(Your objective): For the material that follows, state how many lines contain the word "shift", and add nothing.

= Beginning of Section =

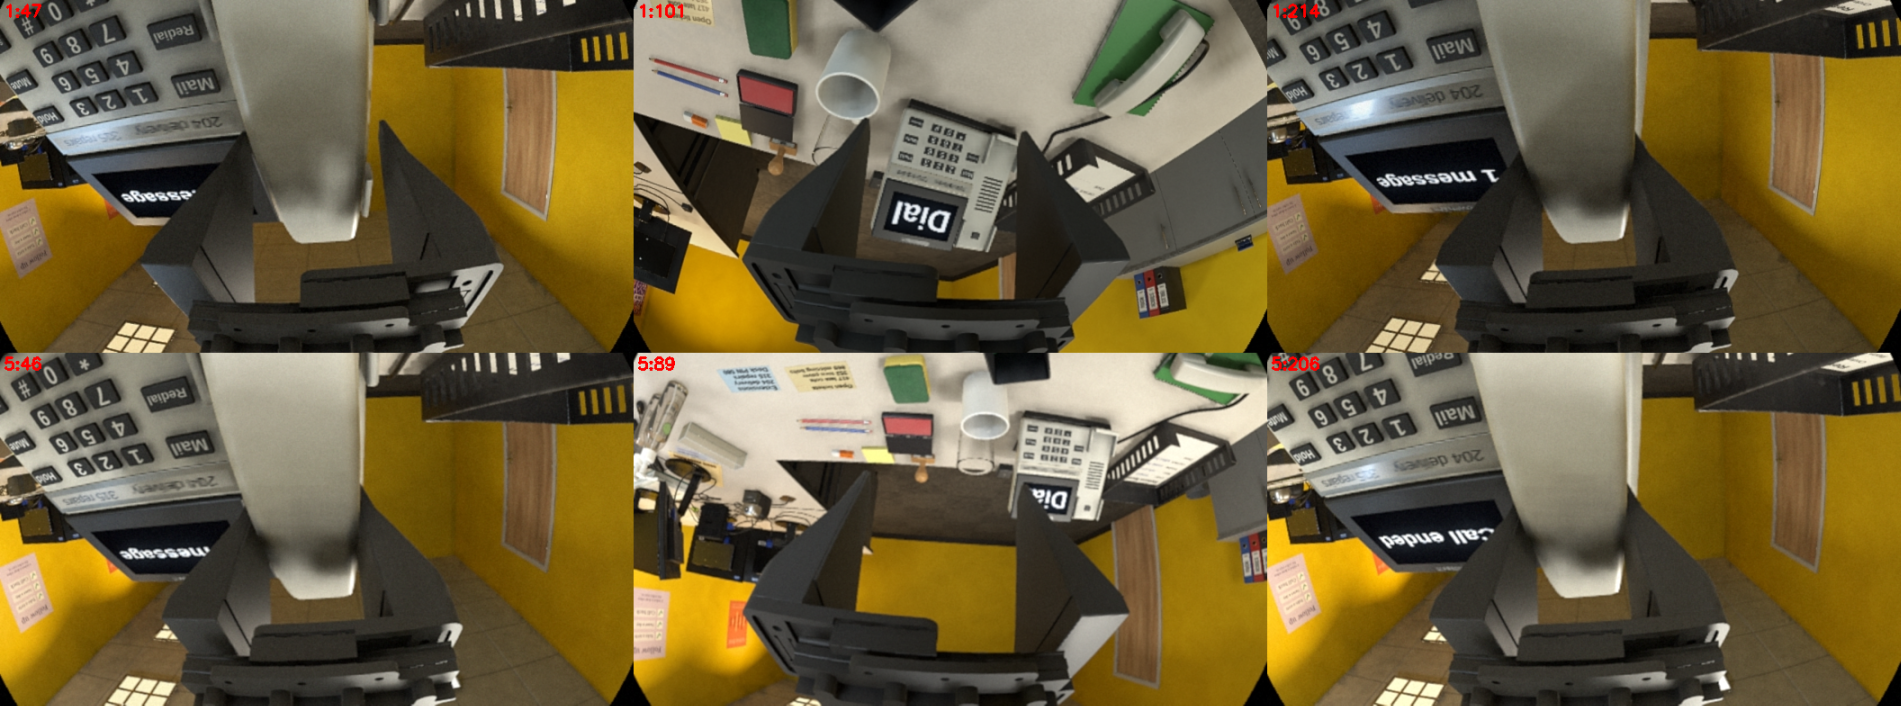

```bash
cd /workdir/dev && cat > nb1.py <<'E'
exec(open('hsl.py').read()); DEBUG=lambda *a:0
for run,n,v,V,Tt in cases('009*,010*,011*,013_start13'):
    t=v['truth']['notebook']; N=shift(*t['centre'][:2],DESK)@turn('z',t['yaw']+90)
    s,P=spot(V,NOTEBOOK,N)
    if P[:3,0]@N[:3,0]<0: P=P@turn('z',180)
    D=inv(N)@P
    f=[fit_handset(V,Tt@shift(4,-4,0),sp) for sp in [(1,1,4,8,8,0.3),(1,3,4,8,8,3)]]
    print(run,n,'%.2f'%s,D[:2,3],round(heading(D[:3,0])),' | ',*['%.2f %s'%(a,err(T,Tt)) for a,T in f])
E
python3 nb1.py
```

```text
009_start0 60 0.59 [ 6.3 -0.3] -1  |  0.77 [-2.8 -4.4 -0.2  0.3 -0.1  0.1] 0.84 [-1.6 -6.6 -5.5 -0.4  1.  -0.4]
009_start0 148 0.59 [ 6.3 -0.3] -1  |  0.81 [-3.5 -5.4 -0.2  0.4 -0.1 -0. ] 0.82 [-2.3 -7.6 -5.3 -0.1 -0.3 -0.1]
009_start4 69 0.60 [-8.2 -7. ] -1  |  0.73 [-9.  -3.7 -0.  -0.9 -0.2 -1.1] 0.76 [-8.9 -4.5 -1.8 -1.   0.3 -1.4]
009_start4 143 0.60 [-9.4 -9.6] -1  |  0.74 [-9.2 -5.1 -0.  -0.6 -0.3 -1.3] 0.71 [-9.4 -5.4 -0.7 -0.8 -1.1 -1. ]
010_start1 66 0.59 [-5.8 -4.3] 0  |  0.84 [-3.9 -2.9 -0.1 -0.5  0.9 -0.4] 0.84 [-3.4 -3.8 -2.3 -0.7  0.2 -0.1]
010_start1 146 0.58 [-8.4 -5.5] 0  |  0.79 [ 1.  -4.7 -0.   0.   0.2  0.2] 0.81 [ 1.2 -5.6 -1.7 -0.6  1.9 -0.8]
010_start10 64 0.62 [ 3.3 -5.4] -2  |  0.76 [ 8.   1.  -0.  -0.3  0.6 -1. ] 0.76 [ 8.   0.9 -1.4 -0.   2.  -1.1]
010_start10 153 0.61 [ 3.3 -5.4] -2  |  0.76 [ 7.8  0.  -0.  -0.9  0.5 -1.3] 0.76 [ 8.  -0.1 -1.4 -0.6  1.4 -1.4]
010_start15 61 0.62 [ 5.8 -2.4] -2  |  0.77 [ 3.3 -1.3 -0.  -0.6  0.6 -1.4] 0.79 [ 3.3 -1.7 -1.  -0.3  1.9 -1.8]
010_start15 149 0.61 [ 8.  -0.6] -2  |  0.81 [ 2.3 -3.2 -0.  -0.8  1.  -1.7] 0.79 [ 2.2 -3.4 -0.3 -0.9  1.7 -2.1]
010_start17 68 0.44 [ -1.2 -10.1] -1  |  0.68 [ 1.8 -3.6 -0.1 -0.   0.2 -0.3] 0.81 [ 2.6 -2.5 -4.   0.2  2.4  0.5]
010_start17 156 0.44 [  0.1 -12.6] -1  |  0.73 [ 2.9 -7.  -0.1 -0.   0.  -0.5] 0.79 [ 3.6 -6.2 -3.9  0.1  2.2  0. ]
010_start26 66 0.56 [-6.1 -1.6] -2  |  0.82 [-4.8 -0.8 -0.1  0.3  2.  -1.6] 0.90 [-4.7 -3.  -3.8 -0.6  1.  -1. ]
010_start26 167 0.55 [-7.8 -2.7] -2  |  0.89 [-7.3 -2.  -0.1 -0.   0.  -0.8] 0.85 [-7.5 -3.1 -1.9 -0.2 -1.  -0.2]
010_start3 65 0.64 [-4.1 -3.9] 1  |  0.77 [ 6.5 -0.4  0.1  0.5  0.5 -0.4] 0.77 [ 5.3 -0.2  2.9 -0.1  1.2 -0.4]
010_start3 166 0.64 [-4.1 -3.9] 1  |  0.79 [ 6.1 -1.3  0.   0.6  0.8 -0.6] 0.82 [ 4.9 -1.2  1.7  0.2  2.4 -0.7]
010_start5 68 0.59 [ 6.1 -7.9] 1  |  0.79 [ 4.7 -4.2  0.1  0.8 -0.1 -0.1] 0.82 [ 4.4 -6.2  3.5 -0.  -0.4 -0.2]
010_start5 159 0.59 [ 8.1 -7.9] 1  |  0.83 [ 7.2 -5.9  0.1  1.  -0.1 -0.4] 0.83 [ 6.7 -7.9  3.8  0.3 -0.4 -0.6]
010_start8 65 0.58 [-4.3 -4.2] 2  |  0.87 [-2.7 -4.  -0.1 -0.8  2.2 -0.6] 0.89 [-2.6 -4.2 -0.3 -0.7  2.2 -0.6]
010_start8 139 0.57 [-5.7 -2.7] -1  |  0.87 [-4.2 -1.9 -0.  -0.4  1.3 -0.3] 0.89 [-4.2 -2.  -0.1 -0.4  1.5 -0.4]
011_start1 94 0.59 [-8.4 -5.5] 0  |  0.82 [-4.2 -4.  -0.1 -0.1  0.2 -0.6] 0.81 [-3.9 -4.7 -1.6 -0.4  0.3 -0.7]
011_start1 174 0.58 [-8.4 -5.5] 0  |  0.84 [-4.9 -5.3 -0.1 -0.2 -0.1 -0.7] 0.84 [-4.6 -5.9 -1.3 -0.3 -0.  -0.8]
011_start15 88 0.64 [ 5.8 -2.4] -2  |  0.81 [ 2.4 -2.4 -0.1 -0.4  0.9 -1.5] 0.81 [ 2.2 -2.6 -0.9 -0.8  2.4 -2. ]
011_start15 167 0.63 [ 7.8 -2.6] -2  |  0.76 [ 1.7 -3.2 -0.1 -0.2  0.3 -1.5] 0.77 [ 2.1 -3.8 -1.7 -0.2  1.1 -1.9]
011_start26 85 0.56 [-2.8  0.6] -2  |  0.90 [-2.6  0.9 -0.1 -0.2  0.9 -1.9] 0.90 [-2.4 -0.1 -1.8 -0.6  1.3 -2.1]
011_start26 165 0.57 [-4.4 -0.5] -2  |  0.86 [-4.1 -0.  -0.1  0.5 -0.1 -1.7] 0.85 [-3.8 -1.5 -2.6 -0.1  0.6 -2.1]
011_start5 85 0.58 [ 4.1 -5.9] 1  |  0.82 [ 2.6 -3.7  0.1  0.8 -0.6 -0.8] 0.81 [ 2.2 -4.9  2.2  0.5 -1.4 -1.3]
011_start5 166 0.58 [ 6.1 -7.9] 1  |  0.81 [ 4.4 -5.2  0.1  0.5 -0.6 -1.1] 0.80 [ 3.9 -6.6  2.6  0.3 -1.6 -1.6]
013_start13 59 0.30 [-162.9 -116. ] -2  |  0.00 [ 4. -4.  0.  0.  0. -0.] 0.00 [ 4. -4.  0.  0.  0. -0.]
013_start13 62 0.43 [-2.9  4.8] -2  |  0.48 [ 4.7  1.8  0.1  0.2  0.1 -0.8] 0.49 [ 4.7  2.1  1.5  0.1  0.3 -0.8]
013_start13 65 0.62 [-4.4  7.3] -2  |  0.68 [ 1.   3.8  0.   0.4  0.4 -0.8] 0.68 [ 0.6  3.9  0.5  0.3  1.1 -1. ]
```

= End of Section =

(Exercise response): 2